For best results, layer compost made with yard waste and kitchen scraps, starting with an inch or two of “brown” material and then about twice as much “green”. Add a little soil, too. 

The brown category includes:

  • dried leaves

  • coffee filters

  • eggshells

  • dried grass clippings

  • peanut hulls

  • corn cobs

  • shredded paper and paper towels

  • hay or straw

 

Basically, “brown material” refers to any natural material with some structure and not much moisture. These supply the compost with carbon. 

 

The green materials are things like

  • fruit and vegetable scraps from the kitchen,

  • coffee grounds

  • weeds without mature seeds, 

  • fresh leaves and freshly cut grass clippings.

 

These add nitrogen to the mix. The soil introduces the beneficial microbes, the busy little critters that do most of the real work that eventually makes compost.  If you have used lots of inorganic fertilizers on your soil over time, many of the microbes may have been killed. Compost starter, another source of microbes, is a good option in this case.

 

Avoid the Following Compost Ingredients

There are some things that are not good to add to your compost pile. These include:

  • Meat scraps, bones, fats and dairy products – these will rot and draw scavengers.

  • Citrus peels- these are irritating to some kinds of earthworms.

  • Diseased plants- these can spread the disease through the finished compost. Even cooked compost usually doesn’t get hot enough to kill all disease vectors.

  • Chemically treated plants- the chemicals may not break down and will be incorporated into the finished compost.  Natural treatments are no problem.

  • Pet feces- these can draw vermin and contaminate the compost.

 

Moisture

The ideal moisture for efficient compost-making is similar to that of a well wrung out sponge- moist but not wet.  To check, pick up a handful of compost and squeeze tightly; just one or two drops of water should drip out.  

 

Final Tips for Success

  • Smaller ingredient pieces have more surface area and therefore decompose faster. To speed the process, chop materials into 1-2” sections before adding to your pile or bin.

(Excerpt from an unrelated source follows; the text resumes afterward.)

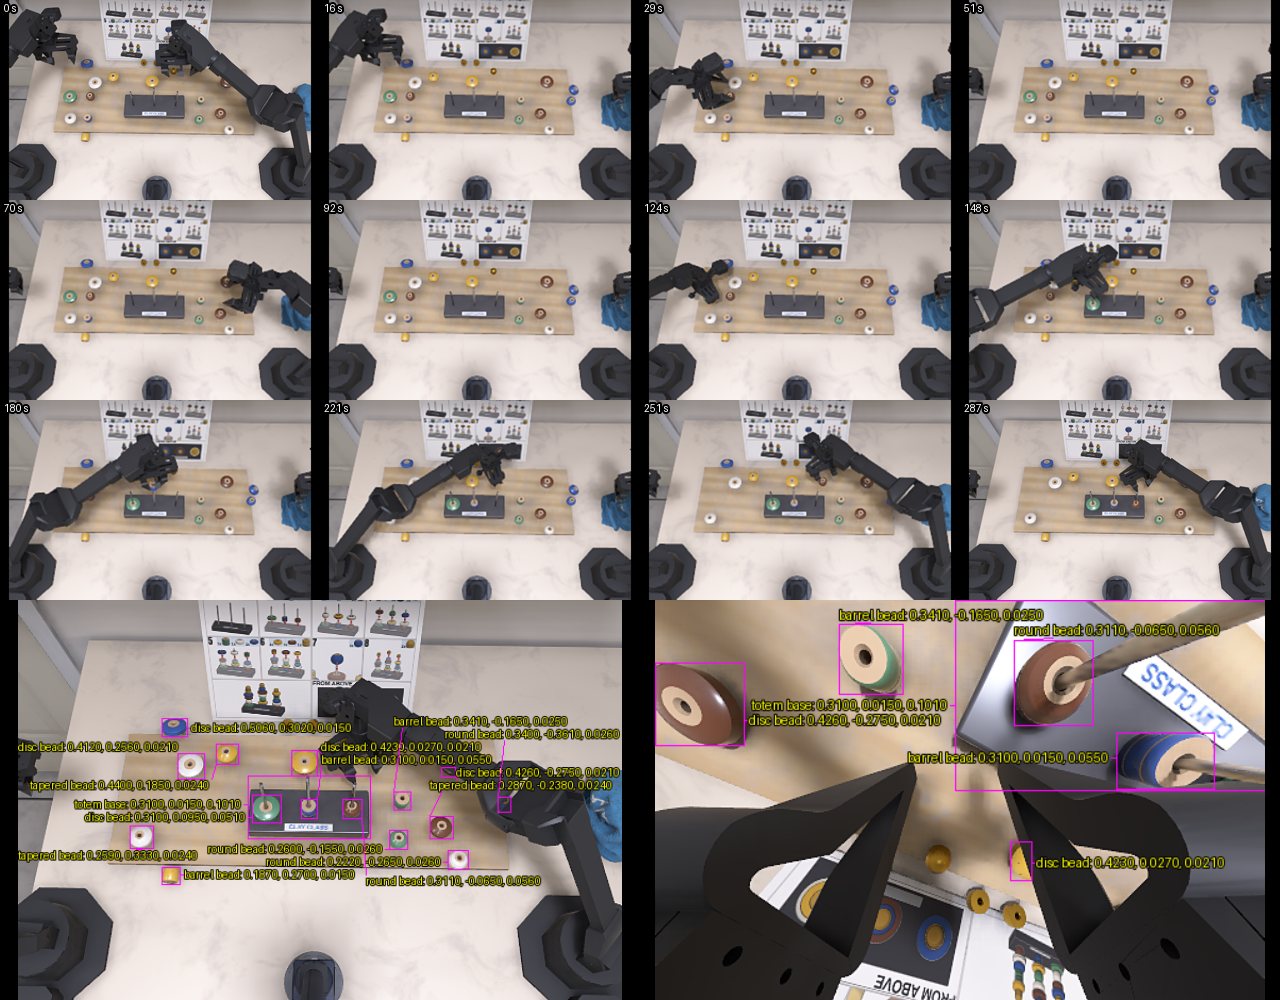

  • In dry areas, use an old tarp (ripped is fine) to cover the pile to help retain moisture

  • Turn your compost pile weekly to mix the materials and add oxygen (and also prevent it from getting too smelly)

  • Toss in a handful of soil whenever you add new materials; this increases the number of beneficial microbes

 

Before diving into the project, it is often a good idea to touch base with your local cooperative extension office for suggestions and tips tailored to your part of the country.  The experts there have years of experience with local conditions and can usually provide written reference guides and online sources of helpful information about making compost.

 

Armed with all this knowledge, you are ready to start making rich compost for your garden! Have piles of fun! (Pun intended.)